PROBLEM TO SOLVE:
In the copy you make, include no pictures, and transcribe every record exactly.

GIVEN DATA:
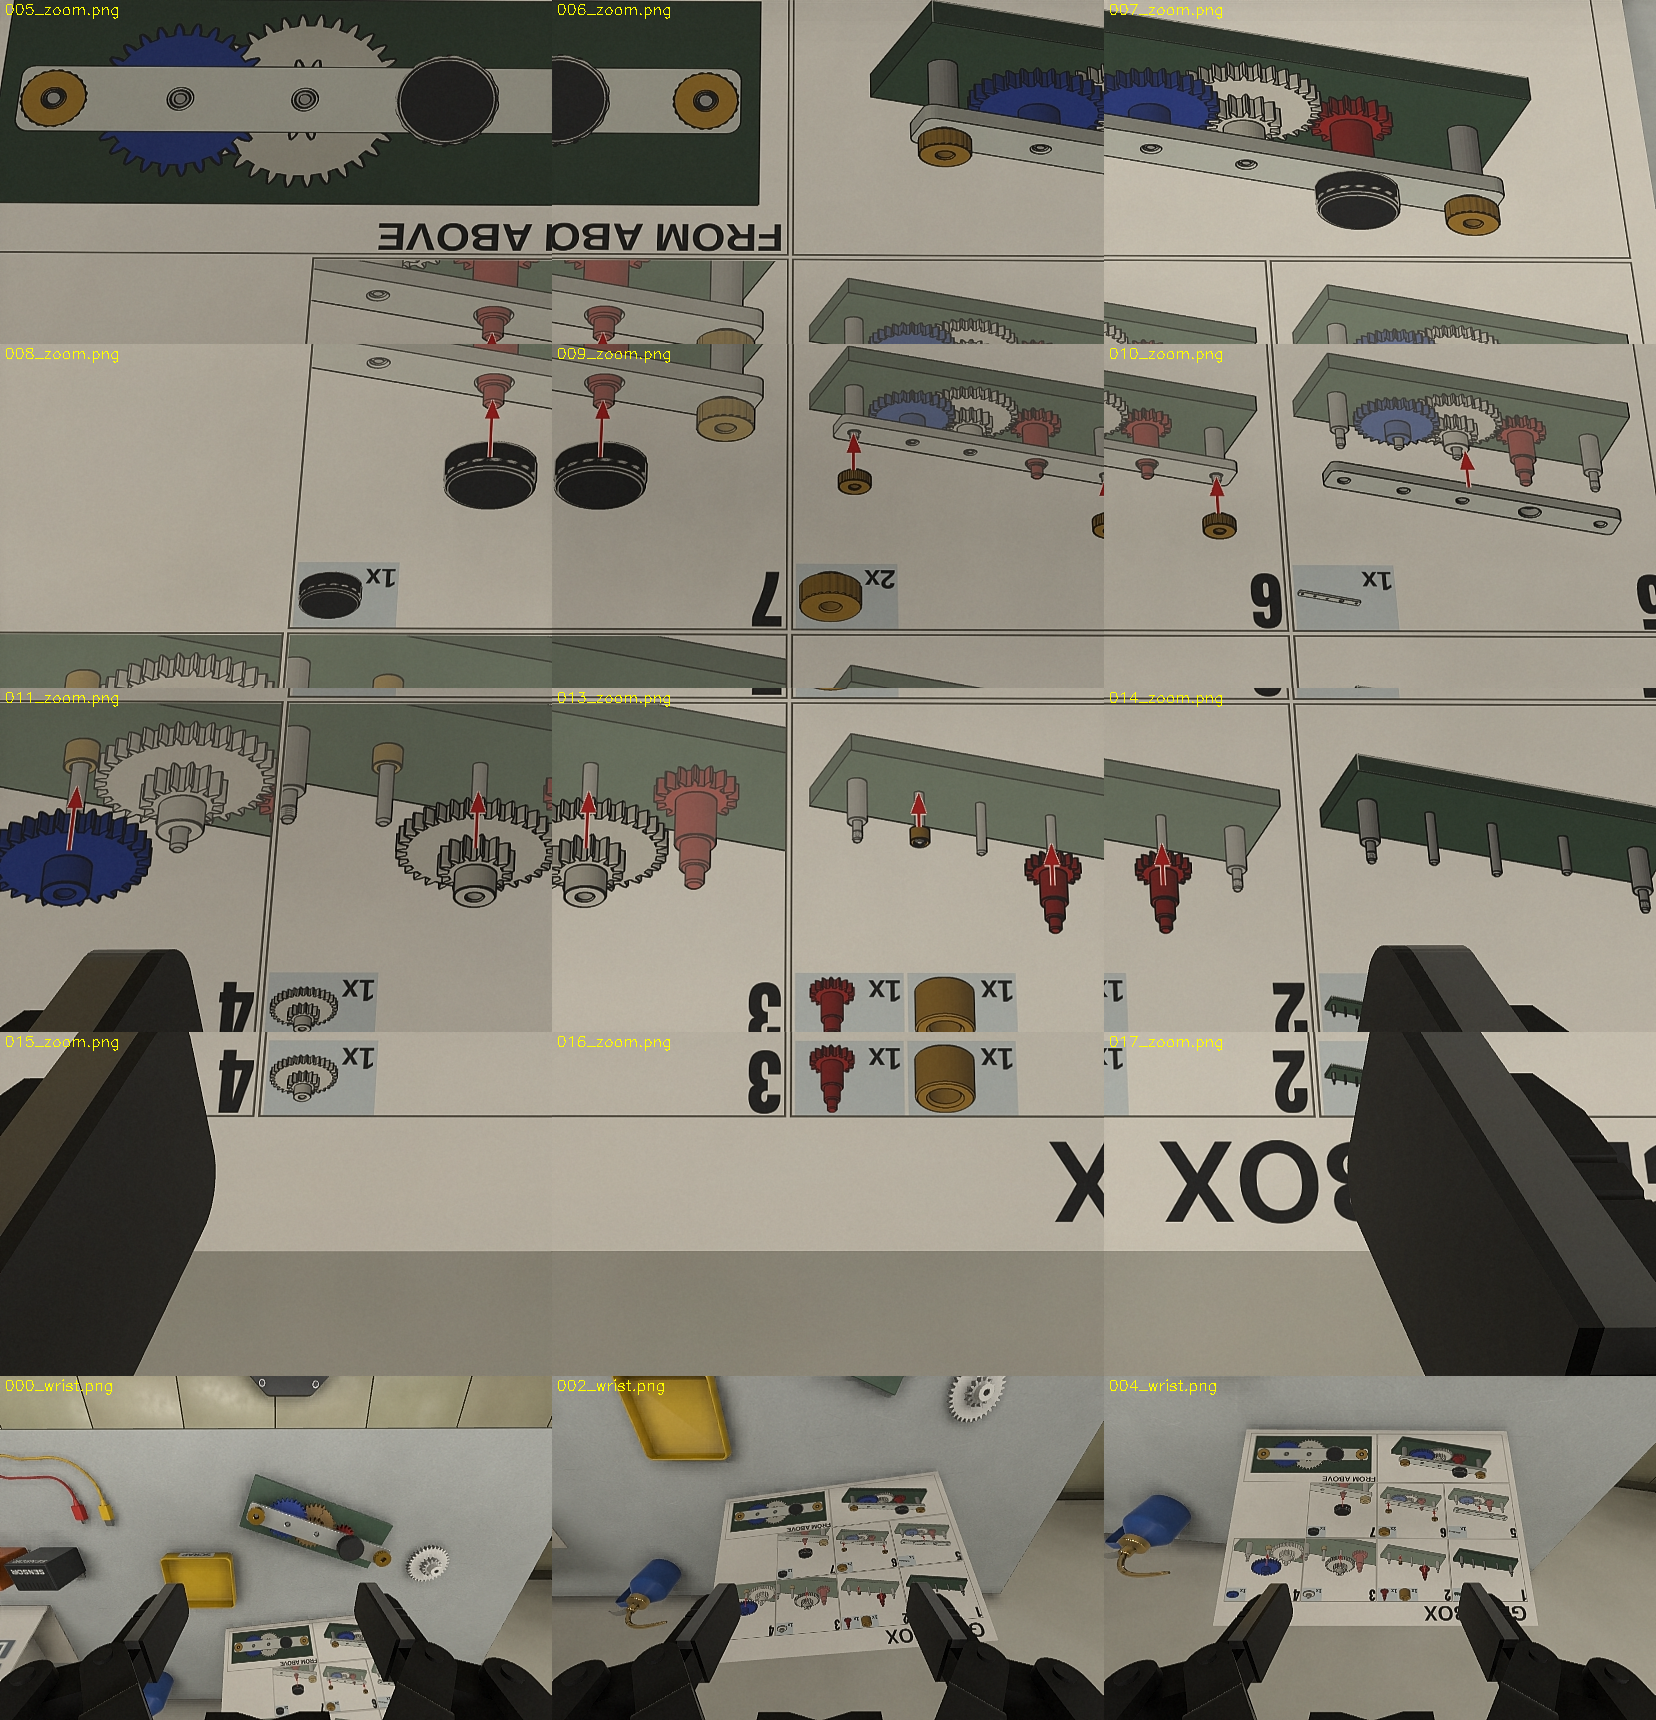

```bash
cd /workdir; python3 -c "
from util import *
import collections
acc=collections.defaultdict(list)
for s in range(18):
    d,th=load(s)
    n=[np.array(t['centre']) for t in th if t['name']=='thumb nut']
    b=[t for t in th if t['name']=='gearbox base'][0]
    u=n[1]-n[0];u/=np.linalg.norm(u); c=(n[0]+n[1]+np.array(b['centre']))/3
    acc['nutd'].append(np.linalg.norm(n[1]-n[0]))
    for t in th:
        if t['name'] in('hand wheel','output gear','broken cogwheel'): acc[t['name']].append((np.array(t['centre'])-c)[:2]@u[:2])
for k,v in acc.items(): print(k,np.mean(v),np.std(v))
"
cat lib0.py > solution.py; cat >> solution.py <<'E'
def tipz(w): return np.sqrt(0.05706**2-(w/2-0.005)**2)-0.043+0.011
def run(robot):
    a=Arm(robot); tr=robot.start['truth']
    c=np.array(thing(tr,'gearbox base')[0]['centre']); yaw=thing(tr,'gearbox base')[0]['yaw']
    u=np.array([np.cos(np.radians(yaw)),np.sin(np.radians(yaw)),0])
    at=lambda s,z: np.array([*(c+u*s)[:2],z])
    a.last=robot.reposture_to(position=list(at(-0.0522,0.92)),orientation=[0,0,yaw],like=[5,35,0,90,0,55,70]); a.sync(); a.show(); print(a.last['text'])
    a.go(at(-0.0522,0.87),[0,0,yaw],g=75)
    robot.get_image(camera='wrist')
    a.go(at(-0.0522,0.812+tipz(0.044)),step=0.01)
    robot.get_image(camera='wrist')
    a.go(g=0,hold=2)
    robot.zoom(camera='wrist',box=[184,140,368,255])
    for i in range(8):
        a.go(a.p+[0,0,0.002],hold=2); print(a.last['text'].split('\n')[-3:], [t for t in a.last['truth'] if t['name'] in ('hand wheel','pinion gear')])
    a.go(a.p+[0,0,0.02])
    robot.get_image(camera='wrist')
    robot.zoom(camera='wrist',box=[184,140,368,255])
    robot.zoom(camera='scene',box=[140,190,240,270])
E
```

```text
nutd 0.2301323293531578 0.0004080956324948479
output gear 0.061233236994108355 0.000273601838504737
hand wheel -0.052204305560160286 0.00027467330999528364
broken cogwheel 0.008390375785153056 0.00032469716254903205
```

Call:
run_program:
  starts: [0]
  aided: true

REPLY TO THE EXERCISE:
```bash
cd /workdir; python3 -c "
from util import *
import collections
acc=collections.defaultdict(list)
for s in range(18):
    d,th=load(s)
    n=[np.array(t['centre']) for t in th if t['name']=='thumb nut']
    b=[t for t in th if t['name']=='gearbox base'][0]
    u=n[1]-n[0];u/=np.linalg.norm(u); c=(n[0]+n[1]+np.array(b['centre']))/3
    acc['nutd'].append(np.linalg.norm(n[1]-n[0]))
    for t in th:
        if t['name'] in('hand wheel','output gear','broken cogwheel'): acc[t['name']].append((np.array(t['centre'])-c)[:2]@u[:2])
for k,v in acc.items(): print(k,np.mean(v),np.std(v))
"
cat lib0.py > solution.py; cat >> solution.py <<'E'
def tipz(w): return np.sqrt(0.05706**2-(w/2-0.005)**2)-0.043+0.011
def run(robot):
    a=Arm(robot); tr=robot.start['truth']
    c=np.array(thing(tr,'gearbox base')[0]['centre']); yaw=thing(tr,'gearbox base')[0]['yaw']
    u=np.array([np.cos(np.radians(yaw)),np.sin(np.radians(yaw)),0])
    at=lambda s,z: np.array([*(c+u*s)[:2],z])
    a.last=robot.reposture_to(position=list(at(-0.0522,0.92)),orientation=[0,0,yaw],like=[5,35,0,90,0,55,70]); a.sync(); a.show(); print(a.last['text'])
    a.go(at(-0.0522,0.87),[0,0,yaw],g=75)
    robot.get_image(camera='wrist')
    a.go(at(-0.0522,0.812+tipz(0.044)),step=0.01)
    robot.get_image(camera='wrist')
    a.go(g=0,hold=2)
    robot.zoom(camera='wrist',box=[184,140,368,255])
    for i in range(8):
        a.go(a.p+[0,0,0.002],hold=2); print(a.last['text'].split('\n')[-3:], [t for t in a.last['truth'] if t['name'] in ('hand wheel','pinion gear')])
    a.go(a.p+[0,0,0.02])
    robot.get_image(camera='wrist')
    robot.zoom(camera='wrist',box=[184,140,368,255])
    robot.zoom(camera='scene',box=[140,190,240,270])
E
```

```text
nutd 0.2301323293531578 0.0004080956324948479
output gear 0.061233236994108355 0.000273601838504737
hand wheel -0.052204305560160286 0.00027467330999528364
broken cogwheel 0.008390375785153056 0.00032469716254903205
```

Call:
run_program:
  starts: [0]
  aided: true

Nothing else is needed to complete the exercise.